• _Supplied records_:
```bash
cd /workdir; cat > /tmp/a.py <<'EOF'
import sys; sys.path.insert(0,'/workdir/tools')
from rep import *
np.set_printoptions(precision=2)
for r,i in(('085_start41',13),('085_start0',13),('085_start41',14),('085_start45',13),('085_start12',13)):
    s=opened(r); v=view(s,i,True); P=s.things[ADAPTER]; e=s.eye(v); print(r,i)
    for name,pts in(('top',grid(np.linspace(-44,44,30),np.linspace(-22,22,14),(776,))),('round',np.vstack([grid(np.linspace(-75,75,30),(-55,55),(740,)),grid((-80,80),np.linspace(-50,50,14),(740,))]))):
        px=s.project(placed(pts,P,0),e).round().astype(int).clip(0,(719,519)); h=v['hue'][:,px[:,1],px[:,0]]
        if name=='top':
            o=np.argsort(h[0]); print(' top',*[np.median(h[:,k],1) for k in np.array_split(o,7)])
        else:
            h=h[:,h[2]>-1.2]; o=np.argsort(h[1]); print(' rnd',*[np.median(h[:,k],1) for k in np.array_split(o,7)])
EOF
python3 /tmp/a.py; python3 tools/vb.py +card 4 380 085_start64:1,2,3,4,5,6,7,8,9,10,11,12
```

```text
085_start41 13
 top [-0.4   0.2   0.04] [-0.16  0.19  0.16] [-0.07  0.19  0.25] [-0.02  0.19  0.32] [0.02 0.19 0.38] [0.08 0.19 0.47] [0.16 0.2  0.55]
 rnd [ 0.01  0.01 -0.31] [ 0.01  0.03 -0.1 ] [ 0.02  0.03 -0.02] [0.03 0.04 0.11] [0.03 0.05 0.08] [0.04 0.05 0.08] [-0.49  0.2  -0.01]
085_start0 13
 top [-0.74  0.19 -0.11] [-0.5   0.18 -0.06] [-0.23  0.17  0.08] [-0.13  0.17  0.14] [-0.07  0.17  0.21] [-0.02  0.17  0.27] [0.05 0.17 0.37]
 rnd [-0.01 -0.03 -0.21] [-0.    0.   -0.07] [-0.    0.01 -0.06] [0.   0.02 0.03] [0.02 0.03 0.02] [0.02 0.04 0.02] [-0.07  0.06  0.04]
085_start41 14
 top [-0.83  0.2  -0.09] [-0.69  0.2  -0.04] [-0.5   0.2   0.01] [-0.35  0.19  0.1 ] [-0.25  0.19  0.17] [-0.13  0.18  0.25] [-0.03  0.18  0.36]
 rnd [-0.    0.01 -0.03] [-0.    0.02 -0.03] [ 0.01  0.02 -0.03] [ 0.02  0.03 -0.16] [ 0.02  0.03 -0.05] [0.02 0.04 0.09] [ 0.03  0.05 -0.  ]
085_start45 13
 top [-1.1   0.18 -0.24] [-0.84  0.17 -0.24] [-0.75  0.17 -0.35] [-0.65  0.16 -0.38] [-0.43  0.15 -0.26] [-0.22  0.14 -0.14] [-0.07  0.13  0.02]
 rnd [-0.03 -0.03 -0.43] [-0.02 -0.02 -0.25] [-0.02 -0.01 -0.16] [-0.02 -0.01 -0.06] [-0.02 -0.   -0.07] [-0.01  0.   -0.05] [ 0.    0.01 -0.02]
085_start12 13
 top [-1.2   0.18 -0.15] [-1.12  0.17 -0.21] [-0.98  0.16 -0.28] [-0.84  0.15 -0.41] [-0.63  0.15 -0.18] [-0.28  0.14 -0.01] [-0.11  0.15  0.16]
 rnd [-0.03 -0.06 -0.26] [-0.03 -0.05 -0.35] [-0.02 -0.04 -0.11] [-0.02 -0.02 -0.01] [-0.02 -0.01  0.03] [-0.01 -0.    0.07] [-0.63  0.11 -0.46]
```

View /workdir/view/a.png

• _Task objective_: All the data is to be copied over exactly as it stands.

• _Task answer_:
```bash
cd /workdir; cat > /tmp/a.py <<'EOF'
import sys; sys.path.insert(0,'/workdir/tools')
from rep import *
np.set_printoptions(precision=2)
for r,i in(('085_start41',13),('085_start0',13),('085_start41',14),('085_start45',13),('085_start12',13)):
    s=opened(r); v=view(s,i,True); P=s.things[ADAPTER]; e=s.eye(v); print(r,i)
    for name,pts in(('top',grid(np.linspace(-44,44,30),np.linspace(-22,22,14),(776,))),('round',np.vstack([grid(np.linspace(-75,75,30),(-55,55),(740,)),grid((-80,80),np.linspace(-50,50,14),(740,))]))):
        px=s.project(placed(pts,P,0),e).round().astype(int).clip(0,(719,519)); h=v['hue'][:,px[:,1],px[:,0]]
        if name=='top':
            o=np.argsort(h[0]); print(' top',*[np.median(h[:,k],1) for k in np.array_split(o,7)])
        else:
            h=h[:,h[2]>-1.2]; o=np.argsort(h[1]); print(' rnd',*[np.median(h[:,k],1) for k in np.array_split(o,7)])
EOF
python3 /tmp/a.py; python3 tools/vb.py +card 4 380 085_start64:1,2,3,4,5,6,7,8,9,10,11,12
```

```text
085_start41 13
 top [-0.4   0.2   0.04] [-0.16  0.19  0.16] [-0.07  0.19  0.25] [-0.02  0.19  0.32] [0.02 0.19 0.38] [0.08 0.19 0.47] [0.16 0.2  0.55]
 rnd [ 0.01  0.01 -0.31] [ 0.01  0.03 -0.1 ] [ 0.02  0.03 -0.02] [0.03 0.04 0.11] [0.03 0.05 0.08] [0.04 0.05 0.08] [-0.49  0.2  -0.01]
085_start0 13
 top [-0.74  0.19 -0.11] [-0.5   0.18 -0.06] [-0.23  0.17  0.08] [-0.13  0.17  0.14] [-0.07  0.17  0.21] [-0.02  0.17  0.27] [0.05 0.17 0.37]
 rnd [-0.01 -0.03 -0.21] [-0.    0.   -0.07] [-0.    0.01 -0.06] [0.   0.02 0.03] [0.02 0.03 0.02] [0.02 0.04 0.02] [-0.07  0.06  0.04]
085_start41 14
 top [-0.83  0.2  -0.09] [-0.69  0.2  -0.04] [-0.5   0.2   0.01] [-0.35  0.19  0.1 ] [-0.25  0.19  0.17] [-0.13  0.18  0.25] [-0.03  0.18  0.36]
 rnd [-0.    0.01 -0.03] [-0.    0.02 -0.03] [ 0.01  0.02 -0.03] [ 0.02  0.03 -0.16] [ 0.02  0.03 -0.05] [0.02 0.04 0.09] [ 0.03  0.05 -0.  ]
085_start45 13
 top [-1.1   0.18 -0.24] [-0.84  0.17 -0.24] [-0.75  0.17 -0.35] [-0.65  0.16 -0.38] [-0.43  0.15 -0.26] [-0.22  0.14 -0.14] [-0.07  0.13  0.02]
 rnd [-0.03 -0.03 -0.43] [-0.02 -0.02 -0.25] [-0.02 -0.01 -0.16] [-0.02 -0.01 -0.06] [-0.02 -0.   -0.07] [-0.01  0.   -0.05] [ 0.    0.01 -0.02]
085_start12 13
 top [-1.2   0.18 -0.15] [-1.12  0.17 -0.21] [-0.98  0.16 -0.28] [-0.84  0.15 -0.41] [-0.63  0.15 -0.18] [-0.28  0.14 -0.01] [-0.11  0.15  0.16]
 rnd [-0.03 -0.06 -0.26] [-0.03 -0.05 -0.35] [-0.02 -0.04 -0.11] [-0.02 -0.02 -0.01] [-0.02 -0.01  0.03] [-0.01 -0.    0.07] [-0.63  0.11 -0.46]
```

View /workdir/view/a.png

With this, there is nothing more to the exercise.